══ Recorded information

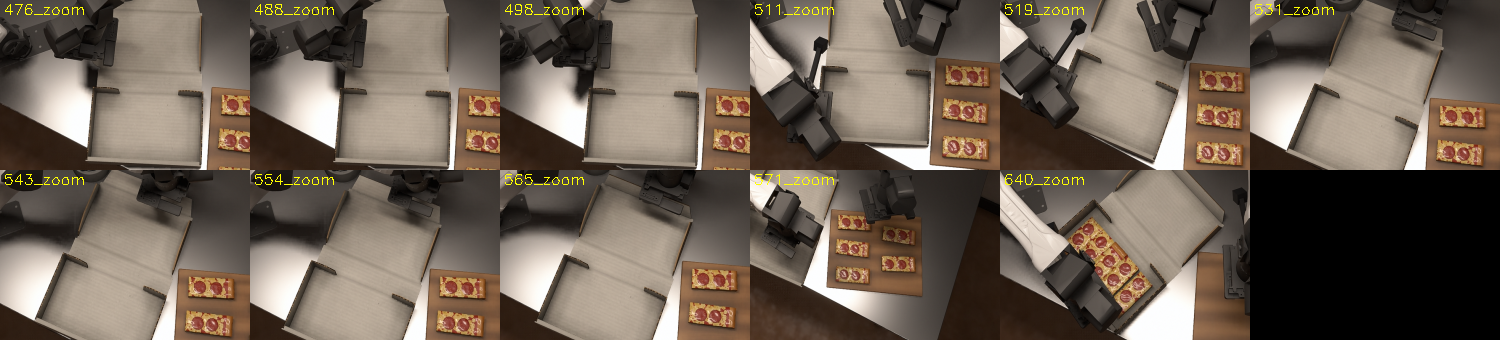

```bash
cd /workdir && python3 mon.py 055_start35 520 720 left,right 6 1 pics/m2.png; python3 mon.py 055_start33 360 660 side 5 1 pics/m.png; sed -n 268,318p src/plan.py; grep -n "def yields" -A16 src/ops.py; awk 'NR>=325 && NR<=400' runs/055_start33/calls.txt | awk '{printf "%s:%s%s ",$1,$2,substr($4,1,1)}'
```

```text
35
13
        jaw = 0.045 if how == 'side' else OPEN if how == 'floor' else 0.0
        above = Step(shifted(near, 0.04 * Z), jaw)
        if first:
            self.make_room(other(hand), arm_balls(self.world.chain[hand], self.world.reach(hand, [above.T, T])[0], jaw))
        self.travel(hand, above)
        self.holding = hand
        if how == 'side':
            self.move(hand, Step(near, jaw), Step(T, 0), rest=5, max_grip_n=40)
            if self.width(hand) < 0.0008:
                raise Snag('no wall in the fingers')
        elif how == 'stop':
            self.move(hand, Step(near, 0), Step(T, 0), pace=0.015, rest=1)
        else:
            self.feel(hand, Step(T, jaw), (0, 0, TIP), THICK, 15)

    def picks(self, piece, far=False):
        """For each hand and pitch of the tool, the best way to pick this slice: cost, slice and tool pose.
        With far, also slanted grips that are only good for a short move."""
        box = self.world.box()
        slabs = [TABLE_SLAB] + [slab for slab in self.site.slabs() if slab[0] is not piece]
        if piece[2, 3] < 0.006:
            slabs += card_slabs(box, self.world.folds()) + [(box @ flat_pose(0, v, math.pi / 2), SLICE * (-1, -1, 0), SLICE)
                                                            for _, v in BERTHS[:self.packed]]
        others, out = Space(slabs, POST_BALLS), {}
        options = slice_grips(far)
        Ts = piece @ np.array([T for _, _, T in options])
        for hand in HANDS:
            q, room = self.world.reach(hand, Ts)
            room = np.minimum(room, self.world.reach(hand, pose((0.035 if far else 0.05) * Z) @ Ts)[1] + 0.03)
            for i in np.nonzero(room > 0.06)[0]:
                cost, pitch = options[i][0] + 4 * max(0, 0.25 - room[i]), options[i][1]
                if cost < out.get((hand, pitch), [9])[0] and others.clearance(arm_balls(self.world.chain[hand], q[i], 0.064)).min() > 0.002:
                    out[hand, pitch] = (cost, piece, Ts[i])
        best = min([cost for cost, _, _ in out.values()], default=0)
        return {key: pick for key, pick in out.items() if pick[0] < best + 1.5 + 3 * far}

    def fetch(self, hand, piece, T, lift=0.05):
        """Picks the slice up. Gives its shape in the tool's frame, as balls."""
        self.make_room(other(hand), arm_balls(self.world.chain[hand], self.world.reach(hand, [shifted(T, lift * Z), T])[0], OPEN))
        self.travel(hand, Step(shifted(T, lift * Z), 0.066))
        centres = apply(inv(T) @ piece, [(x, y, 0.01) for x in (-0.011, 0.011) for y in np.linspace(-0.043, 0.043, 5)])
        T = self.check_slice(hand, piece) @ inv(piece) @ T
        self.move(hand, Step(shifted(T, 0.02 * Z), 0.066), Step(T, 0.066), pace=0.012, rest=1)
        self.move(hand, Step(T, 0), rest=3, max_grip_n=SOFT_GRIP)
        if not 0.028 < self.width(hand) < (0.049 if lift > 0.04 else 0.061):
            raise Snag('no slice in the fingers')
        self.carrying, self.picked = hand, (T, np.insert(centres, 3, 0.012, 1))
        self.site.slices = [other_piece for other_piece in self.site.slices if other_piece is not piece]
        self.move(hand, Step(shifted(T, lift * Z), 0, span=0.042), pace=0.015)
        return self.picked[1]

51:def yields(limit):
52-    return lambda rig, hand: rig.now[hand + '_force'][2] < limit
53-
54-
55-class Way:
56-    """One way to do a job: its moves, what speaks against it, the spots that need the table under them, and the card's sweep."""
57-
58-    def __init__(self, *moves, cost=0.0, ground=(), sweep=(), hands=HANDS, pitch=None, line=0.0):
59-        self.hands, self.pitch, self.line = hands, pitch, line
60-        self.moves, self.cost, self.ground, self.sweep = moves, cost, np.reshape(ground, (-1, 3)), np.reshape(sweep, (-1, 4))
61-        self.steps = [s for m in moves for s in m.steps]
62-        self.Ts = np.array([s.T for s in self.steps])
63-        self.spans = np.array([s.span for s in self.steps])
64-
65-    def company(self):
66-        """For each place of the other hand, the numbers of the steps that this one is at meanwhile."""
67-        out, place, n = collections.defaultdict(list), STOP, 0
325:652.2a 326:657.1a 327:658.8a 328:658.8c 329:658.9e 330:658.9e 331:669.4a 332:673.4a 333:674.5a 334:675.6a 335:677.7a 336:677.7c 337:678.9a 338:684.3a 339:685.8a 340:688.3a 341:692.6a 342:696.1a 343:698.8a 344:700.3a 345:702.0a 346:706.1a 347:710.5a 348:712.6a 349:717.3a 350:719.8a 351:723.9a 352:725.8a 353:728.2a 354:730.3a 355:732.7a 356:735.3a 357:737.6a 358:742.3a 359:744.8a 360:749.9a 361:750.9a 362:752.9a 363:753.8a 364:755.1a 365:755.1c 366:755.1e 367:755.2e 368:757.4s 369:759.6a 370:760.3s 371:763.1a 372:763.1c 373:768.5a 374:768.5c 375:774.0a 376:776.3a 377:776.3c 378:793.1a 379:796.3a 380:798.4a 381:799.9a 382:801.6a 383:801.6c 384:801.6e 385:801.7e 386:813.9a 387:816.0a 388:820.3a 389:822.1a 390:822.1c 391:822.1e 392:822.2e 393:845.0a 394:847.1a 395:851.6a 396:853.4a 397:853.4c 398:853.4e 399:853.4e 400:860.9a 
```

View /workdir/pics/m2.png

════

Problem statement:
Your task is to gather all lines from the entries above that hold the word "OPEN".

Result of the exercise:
        jaw = 0.045 if how == 'side' else OPEN if how == 'floor' else 0.0
        self.make_room(other(hand), arm_balls(self.world.chain[hand], self.world.reach(hand, [shifted(T, lift * Z), T])[0], OPEN))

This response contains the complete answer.